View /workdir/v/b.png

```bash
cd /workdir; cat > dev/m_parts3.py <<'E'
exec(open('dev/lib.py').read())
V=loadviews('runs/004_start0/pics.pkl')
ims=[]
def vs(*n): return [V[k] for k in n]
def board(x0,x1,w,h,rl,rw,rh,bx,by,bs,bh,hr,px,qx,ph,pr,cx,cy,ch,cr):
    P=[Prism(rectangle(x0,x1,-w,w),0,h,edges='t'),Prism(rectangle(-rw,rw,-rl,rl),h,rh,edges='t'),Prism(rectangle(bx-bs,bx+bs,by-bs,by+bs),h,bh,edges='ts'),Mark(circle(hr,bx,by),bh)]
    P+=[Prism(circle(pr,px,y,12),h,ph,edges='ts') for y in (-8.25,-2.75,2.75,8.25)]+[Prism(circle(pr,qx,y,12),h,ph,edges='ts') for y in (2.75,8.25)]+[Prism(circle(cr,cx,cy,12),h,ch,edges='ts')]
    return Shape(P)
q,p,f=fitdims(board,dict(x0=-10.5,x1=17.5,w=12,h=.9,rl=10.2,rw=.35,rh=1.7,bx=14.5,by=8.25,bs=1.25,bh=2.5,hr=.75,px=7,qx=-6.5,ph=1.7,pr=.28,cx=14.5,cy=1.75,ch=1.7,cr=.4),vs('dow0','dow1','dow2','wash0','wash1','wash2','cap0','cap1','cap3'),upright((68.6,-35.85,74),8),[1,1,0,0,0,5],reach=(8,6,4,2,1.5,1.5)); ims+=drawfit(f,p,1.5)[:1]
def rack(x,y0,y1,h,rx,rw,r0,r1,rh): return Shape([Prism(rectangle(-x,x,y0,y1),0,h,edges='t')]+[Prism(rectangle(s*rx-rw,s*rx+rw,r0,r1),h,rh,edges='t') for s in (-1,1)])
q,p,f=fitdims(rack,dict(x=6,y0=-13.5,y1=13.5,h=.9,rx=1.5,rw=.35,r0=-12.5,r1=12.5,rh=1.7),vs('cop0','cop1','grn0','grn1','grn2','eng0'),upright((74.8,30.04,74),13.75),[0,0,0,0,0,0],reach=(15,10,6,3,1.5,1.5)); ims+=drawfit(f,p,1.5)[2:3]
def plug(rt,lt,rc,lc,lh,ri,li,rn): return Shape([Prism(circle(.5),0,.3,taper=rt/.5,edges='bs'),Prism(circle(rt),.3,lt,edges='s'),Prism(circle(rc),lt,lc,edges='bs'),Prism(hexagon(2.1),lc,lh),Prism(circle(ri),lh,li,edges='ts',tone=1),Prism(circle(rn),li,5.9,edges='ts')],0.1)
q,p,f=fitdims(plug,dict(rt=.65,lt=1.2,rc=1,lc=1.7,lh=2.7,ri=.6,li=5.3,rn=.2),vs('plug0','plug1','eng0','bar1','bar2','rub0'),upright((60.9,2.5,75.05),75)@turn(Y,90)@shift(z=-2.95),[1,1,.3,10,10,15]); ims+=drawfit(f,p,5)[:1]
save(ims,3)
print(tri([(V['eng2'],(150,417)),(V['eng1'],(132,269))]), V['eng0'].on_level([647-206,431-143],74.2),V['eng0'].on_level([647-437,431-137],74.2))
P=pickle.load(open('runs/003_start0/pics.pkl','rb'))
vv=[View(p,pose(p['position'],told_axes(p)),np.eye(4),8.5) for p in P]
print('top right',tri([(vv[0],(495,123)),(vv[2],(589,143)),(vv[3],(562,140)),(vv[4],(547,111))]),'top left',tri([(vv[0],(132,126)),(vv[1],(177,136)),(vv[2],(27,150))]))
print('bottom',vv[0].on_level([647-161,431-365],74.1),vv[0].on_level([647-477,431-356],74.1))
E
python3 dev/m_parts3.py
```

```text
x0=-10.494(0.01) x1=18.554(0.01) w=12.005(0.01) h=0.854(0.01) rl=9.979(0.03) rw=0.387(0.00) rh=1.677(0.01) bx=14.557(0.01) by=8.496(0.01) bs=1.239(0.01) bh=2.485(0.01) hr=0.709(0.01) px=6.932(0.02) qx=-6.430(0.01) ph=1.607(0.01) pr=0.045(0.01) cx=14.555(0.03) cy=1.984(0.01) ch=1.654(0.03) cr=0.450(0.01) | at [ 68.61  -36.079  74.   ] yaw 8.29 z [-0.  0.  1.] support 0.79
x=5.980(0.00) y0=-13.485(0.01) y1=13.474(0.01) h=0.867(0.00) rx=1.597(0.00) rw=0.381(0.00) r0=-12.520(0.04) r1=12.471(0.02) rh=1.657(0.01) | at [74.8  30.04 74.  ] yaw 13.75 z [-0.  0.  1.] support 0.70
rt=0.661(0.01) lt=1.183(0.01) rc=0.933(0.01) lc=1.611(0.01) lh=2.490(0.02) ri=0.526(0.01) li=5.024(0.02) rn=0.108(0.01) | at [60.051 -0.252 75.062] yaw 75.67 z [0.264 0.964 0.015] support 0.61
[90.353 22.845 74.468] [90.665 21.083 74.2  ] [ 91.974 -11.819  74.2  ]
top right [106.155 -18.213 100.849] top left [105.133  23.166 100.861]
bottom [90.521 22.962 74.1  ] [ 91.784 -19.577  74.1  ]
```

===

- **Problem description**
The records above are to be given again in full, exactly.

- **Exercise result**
View /workdir/v/b.png

```bash
cd /workdir; cat > dev/m_parts3.py <<'E'
exec(open('dev/lib.py').read())
V=loadviews('runs/004_start0/pics.pkl')
ims=[]
def vs(*n): return [V[k] for k in n]
def board(x0,x1,w,h,rl,rw,rh,bx,by,bs,bh,hr,px,qx,ph,pr,cx,cy,ch,cr):
    P=[Prism(rectangle(x0,x1,-w,w),0,h,edges='t'),Prism(rectangle(-rw,rw,-rl,rl),h,rh,edges='t'),Prism(rectangle(bx-bs,bx+bs,by-bs,by+bs),h,bh,edges='ts'),Mark(circle(hr,bx,by),bh)]
    P+=[Prism(circle(pr,px,y,12),h,ph,edges='ts') for y in (-8.25,-2.75,2.75,8.25)]+[Prism(circle(pr,qx,y,12),h,ph,edges='ts') for y in (2.75,8.25)]+[Prism(circle(cr,cx,cy,12),h,ch,edges='ts')]
    return Shape(P)
q,p,f=fitdims(board,dict(x0=-10.5,x1=17.5,w=12,h=.9,rl=10.2,rw=.35,rh=1.7,bx=14.5,by=8.25,bs=1.25,bh=2.5,hr=.75,px=7,qx=-6.5,ph=1.7,pr=.28,cx=14.5,cy=1.75,ch=1.7,cr=.4),vs('dow0','dow1','dow2','wash0','wash1','wash2','cap0','cap1','cap3'),upright((68.6,-35.85,74),8),[1,1,0,0,0,5],reach=(8,6,4,2,1.5,1.5)); ims+=drawfit(f,p,1.5)[:1]
def rack(x,y0,y1,h,rx,rw,r0,r1,rh): return Shape([Prism(rectangle(-x,x,y0,y1),0,h,edges='t')]+[Prism(rectangle(s*rx-rw,s*rx+rw,r0,r1),h,rh,edges='t') for s in (-1,1)])
q,p,f=fitdims(rack,dict(x=6,y0=-13.5,y1=13.5,h=.9,rx=1.5,rw=.35,r0=-12.5,r1=12.5,rh=1.7),vs('cop0','cop1','grn0','grn1','grn2','eng0'),upright((74.8,30.04,74),13.75),[0,0,0,0,0,0],reach=(15,10,6,3,1.5,1.5)); ims+=drawfit(f,p,1.5)[2:3]
def plug(rt,lt,rc,lc,lh,ri,li,rn): return Shape([Prism(circle(.5),0,.3,taper=rt/.5,edges='bs'),Prism(circle(rt),.3,lt,edges='s'),Prism(circle(rc),lt,lc,edges='bs'),Prism(hexagon(2.1),lc,lh),Prism(circle(ri),lh,li,edges='ts',tone=1),Prism(circle(rn),li,5.9,edges='ts')],0.1)
q,p,f=fitdims(plug,dict(rt=.65,lt=1.2,rc=1,lc=1.7,lh=2.7,ri=.6,li=5.3,rn=.2),vs('plug0','plug1','eng0','bar1','bar2','rub0'),upright((60.9,2.5,75.05),75)@turn(Y,90)@shift(z=-2.95),[1,1,.3,10,10,15]); ims+=drawfit(f,p,5)[:1]
save(ims,3)
print(tri([(V['eng2'],(150,417)),(V['eng1'],(132,269))]), V['eng0'].on_level([647-206,431-143],74.2),V['eng0'].on_level([647-437,431-137],74.2))
P=pickle.load(open('runs/003_start0/pics.pkl','rb'))
vv=[View(p,pose(p['position'],told_axes(p)),np.eye(4),8.5) for p in P]
print('top right',tri([(vv[0],(495,123)),(vv[2],(589,143)),(vv[3],(562,140)),(vv[4],(547,111))]),'top left',tri([(vv[0],(132,126)),(vv[1],(177,136)),(vv[2],(27,150))]))
print('bottom',vv[0].on_level([647-161,431-365],74.1),vv[0].on_level([647-477,431-356],74.1))
E
python3 dev/m_parts3.py
```

```text
x0=-10.494(0.01) x1=18.554(0.01) w=12.005(0.01) h=0.854(0.01) rl=9.979(0.03) rw=0.387(0.00) rh=1.677(0.01) bx=14.557(0.01) by=8.496(0.01) bs=1.239(0.01) bh=2.485(0.01) hr=0.709(0.01) px=6.932(0.02) qx=-6.430(0.01) ph=1.607(0.01) pr=0.045(0.01) cx=14.555(0.03) cy=1.984(0.01) ch=1.654(0.03) cr=0.450(0.01) | at [ 68.61  -36.079  74.   ] yaw 8.29 z [-0.  0.  1.] support 0.79
x=5.980(0.00) y0=-13.485(0.01) y1=13.474(0.01) h=0.867(0.00) rx=1.597(0.00) rw=0.381(0.00) r0=-12.520(0.04) r1=12.471(0.02) rh=1.657(0.01) | at [74.8  30.04 74.  ] yaw 13.75 z [-0.  0.  1.] support 0.70
rt=0.661(0.01) lt=1.183(0.01) rc=0.933(0.01) lc=1.611(0.01) lh=2.490(0.02) ri=0.526(0.01) li=5.024(0.02) rn=0.108(0.01) | at [60.051 -0.252 75.062] yaw 75.67 z [0.264 0.964 0.015] support 0.61
[90.353 22.845 74.468] [90.665 21.083 74.2  ] [ 91.974 -11.819  74.2  ]
top right [106.155 -18.213 100.849] top left [105.133  23.166 100.861]
bottom [90.521 22.962 74.1  ] [ 91.784 -19.577  74.1  ]
```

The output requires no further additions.